In the Perez case it was said: “We have carefully examined the entire record presented. We think the instructions of the court fairly placed the law of the case before the jury, and we think the substantial evidence supports the verdict.”
In all capital eases this court has uniformly examined the evidence, whether approved by the trial judge or not, to see that the accused was protected in his rights and not unlawfully condemned. There has been no suggestion by the Attorney General nor anyone else concerned that the transcript of the evidence on file in this court is not correct, and [314]*314should it disclose that the appellant was not awarded all of the rights guaranteed to him under the Constitution and the law, in view of the fact that appellant’s life is involved, we ought not to hesitate to reverse the ease. On the other hand, if his rights were secured to him, the duty is equally obligatory to let the law take its course.
Out of the mass of testimony introduced the salient facts leading to the homicide and descriptive thereof are as follows:
The deceased, Jesse G. Danner, was the stepfather to Ethel Spencer, Ruby Johnson and Pearl Johnson, being the husband of their mother, Lily May Danner.
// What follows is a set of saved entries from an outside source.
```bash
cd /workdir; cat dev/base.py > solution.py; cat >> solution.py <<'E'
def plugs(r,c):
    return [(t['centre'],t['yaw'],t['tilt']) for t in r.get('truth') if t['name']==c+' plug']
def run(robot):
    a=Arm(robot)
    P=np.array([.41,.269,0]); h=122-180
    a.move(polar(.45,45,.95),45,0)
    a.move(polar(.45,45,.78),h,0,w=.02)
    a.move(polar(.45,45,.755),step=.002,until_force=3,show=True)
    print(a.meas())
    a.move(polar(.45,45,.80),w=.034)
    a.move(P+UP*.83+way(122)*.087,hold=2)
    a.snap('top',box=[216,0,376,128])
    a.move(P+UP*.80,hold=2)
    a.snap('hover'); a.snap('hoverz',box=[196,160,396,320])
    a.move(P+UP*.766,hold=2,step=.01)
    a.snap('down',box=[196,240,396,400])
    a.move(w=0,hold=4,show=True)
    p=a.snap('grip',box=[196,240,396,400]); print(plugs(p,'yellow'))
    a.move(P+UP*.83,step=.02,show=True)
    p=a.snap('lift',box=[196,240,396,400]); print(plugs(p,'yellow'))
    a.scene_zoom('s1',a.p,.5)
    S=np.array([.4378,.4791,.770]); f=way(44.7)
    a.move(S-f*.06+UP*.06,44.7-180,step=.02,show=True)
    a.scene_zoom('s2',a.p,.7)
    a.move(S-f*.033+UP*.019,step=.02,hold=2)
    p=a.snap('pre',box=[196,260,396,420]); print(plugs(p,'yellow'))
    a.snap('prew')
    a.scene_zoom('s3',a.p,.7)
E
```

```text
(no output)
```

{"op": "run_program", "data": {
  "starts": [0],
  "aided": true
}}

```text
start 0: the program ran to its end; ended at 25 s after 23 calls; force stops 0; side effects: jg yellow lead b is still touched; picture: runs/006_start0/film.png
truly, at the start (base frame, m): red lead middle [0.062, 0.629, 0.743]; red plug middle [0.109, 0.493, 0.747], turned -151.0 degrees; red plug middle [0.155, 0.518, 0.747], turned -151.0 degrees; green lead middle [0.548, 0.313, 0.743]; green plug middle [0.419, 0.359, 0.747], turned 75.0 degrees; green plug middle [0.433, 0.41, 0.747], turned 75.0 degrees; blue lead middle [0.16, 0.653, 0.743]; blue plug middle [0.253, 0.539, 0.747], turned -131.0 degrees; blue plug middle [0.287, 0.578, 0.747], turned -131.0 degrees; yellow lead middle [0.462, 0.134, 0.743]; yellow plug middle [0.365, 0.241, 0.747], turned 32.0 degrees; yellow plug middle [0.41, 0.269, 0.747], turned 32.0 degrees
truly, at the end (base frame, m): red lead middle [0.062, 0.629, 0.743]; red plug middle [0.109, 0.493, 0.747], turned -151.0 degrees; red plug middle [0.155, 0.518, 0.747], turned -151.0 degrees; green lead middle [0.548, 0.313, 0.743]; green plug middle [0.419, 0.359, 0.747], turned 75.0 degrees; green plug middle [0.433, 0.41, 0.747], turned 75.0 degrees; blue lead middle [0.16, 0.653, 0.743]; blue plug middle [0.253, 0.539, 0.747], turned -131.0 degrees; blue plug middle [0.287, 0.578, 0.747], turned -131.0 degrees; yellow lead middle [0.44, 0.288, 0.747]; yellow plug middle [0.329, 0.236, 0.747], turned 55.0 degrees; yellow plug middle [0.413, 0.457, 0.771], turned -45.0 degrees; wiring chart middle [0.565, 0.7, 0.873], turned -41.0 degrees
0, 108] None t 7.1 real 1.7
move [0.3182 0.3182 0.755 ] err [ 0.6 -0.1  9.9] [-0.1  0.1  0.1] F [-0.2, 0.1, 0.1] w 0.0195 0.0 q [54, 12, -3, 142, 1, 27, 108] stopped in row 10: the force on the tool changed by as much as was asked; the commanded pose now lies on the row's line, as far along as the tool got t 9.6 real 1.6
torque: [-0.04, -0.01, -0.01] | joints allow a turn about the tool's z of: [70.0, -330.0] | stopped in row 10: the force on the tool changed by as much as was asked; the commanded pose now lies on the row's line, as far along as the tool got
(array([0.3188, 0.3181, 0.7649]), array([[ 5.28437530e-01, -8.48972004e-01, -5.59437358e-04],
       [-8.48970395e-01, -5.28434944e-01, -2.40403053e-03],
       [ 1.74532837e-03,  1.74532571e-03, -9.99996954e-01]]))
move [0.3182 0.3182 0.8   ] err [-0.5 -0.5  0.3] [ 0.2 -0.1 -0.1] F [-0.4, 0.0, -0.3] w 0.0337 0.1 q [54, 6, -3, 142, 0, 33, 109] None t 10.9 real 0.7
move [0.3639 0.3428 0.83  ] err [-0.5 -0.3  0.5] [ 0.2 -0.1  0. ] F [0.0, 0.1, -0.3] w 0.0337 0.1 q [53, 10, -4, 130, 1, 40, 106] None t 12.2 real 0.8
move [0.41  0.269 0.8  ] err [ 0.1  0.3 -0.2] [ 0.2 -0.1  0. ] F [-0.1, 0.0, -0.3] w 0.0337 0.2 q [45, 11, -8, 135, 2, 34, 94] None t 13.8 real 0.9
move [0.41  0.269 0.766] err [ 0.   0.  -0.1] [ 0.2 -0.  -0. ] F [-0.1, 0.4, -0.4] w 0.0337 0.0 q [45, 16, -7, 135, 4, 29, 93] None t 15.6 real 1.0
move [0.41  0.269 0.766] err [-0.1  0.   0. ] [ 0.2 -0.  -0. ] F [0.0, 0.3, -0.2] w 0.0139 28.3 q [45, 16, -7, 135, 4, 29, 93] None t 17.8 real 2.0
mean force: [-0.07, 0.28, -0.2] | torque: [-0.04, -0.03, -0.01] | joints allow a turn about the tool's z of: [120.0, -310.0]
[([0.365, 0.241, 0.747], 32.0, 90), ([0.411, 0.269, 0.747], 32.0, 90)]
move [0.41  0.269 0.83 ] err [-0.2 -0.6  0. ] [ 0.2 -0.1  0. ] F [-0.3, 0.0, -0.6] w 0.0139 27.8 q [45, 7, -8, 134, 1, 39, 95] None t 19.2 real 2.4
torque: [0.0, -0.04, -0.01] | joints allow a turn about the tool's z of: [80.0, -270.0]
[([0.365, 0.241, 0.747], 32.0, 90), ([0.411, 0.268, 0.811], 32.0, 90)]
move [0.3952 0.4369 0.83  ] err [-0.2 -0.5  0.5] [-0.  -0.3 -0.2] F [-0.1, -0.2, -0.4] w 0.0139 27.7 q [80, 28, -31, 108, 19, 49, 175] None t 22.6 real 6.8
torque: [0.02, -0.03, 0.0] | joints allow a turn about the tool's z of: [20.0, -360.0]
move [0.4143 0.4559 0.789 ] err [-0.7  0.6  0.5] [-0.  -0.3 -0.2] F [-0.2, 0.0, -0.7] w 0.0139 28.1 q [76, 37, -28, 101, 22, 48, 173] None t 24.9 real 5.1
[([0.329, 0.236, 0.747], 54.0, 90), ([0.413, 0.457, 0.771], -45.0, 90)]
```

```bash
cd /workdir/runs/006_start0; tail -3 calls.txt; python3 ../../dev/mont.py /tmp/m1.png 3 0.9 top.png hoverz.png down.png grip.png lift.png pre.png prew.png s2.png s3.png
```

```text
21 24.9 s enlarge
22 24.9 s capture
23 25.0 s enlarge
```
The Danners and the appellant before coming to Arizona had lived at Anthony, New Mexico. While there the appellant paid attention to Ethel Spencer and kept her company for about two years. The deceased disapproved of his visits and companionship with his stepdaughter and requested appellant to cease visiting the Danner home. The Danner family, including Ruby and Pearl Johnson, moved to Miami, Arizona; Ethel Spencer remaining in New Mexico. Appellant also moved to Miami, and at the time of the tragedy was working at one of the mines there.
About September 6, 1913, appellant wrote a letter to Ethel Spencer, in which he advised her, if she could, to take her sisters away from Miami, because the Danners did not care as to the way they carried on; that one of the sisters was working in a shooting-gallery and the other was working in a restaurant; that these places were not places that decent girls should work; that there was a roadhouse between Miami and Globe; and that this roadhouse had been indicted because of letting Pearl and Ruby Johnson stay there all night. On the receipt of this letter, Ethel Spencer wrote to her mother and stepfather of its contents, but did not tell them its author.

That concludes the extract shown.